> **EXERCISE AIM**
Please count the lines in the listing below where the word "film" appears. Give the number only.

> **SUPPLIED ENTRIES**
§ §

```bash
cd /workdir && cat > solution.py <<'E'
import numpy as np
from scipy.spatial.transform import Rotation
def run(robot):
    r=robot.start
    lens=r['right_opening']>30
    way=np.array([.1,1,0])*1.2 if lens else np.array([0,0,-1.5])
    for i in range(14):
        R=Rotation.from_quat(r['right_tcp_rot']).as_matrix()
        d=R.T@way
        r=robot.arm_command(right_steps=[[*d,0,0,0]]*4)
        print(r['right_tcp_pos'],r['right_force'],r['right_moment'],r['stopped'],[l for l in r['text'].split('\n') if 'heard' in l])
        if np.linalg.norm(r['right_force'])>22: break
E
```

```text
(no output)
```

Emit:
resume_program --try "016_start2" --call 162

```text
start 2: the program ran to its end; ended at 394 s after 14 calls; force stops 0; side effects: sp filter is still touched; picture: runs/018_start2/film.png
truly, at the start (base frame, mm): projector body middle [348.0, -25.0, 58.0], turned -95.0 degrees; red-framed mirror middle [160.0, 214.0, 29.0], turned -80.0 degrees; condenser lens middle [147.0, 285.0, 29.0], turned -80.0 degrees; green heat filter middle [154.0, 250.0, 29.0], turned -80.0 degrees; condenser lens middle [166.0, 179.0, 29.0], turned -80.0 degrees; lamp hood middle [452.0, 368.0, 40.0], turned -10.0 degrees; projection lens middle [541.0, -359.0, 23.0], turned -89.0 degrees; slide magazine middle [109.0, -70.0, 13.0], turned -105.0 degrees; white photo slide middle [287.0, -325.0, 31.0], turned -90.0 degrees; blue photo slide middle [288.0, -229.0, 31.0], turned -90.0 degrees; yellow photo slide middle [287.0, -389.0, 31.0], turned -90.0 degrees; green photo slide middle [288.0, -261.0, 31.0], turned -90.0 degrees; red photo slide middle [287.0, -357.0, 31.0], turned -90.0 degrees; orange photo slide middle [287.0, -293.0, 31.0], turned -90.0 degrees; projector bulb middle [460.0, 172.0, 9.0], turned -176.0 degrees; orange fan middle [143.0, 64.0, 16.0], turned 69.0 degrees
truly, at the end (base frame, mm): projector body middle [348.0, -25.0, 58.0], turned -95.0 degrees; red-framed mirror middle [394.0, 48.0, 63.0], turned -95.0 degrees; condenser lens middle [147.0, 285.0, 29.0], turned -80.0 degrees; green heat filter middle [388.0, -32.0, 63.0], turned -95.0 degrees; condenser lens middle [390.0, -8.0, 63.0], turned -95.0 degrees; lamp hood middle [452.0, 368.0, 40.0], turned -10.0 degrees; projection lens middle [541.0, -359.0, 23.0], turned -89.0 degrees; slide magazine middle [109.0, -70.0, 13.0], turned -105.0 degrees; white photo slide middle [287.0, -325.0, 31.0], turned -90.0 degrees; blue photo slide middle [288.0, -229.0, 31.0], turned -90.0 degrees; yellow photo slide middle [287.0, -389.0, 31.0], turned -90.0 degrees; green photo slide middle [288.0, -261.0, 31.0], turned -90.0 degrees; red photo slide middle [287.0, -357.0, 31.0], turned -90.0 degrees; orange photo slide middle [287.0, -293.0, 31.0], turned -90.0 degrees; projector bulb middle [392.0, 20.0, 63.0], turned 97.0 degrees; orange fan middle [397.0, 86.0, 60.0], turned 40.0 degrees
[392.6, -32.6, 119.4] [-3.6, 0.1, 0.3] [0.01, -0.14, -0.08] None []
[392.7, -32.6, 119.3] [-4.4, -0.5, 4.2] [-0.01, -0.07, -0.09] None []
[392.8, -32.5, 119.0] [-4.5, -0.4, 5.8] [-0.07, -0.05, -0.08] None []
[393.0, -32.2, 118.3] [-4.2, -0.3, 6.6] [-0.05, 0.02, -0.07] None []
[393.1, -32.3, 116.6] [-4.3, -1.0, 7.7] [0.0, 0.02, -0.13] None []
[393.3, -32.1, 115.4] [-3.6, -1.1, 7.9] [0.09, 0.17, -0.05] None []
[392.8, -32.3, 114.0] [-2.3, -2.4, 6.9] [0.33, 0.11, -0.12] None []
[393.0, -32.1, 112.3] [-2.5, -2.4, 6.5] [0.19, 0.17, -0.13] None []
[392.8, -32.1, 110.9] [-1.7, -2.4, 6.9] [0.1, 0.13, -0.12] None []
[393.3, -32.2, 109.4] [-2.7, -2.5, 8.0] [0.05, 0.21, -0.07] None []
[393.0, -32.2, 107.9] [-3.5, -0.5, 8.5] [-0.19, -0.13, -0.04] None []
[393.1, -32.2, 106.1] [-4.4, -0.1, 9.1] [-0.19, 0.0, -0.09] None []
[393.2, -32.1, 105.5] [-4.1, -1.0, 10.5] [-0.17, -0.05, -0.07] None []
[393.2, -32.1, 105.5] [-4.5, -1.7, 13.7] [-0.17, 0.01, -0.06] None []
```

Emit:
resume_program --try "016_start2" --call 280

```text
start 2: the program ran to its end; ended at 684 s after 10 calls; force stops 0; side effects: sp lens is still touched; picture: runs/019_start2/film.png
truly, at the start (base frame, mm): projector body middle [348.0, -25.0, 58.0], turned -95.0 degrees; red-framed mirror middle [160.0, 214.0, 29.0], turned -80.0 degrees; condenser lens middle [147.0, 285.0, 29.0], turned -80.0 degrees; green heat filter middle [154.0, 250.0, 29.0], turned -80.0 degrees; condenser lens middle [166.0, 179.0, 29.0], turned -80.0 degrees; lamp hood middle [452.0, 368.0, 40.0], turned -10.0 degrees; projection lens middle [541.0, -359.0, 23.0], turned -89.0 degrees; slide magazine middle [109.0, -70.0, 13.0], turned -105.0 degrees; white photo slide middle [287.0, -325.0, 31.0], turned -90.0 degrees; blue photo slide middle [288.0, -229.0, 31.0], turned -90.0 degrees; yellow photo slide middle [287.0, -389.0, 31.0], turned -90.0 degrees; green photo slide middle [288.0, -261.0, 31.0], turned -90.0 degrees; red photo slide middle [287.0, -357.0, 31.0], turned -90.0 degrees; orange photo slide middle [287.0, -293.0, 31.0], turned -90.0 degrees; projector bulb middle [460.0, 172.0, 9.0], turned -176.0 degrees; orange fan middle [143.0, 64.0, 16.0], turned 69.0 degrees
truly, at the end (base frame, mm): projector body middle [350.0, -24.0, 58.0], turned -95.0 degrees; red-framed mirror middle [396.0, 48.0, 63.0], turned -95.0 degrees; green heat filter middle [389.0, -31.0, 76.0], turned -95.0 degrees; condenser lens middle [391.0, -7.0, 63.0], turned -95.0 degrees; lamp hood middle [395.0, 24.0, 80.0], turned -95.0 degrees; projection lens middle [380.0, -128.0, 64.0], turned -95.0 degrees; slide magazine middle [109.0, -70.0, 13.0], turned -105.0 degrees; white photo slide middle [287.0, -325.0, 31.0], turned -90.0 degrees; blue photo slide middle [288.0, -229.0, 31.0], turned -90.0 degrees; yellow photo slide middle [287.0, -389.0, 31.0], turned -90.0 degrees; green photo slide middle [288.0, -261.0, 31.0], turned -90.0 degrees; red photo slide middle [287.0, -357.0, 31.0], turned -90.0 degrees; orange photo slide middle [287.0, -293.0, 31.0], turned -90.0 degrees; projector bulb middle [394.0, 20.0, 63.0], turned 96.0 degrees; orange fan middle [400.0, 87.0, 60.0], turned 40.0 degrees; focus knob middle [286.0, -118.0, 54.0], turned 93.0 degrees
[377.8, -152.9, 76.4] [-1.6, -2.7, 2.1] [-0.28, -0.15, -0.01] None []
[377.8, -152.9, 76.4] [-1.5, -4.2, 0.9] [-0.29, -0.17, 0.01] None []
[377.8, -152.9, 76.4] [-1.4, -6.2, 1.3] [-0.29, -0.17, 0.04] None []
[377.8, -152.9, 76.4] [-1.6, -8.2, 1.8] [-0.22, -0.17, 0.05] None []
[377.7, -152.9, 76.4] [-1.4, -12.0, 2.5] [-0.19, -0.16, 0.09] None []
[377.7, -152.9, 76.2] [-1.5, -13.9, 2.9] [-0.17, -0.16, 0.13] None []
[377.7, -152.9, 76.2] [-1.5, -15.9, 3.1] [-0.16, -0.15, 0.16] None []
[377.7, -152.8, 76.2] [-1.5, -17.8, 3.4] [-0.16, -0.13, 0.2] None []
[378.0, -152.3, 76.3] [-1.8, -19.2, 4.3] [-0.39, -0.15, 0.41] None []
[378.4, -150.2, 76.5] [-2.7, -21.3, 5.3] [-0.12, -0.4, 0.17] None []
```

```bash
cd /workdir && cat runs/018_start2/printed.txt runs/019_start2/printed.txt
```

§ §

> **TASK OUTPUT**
2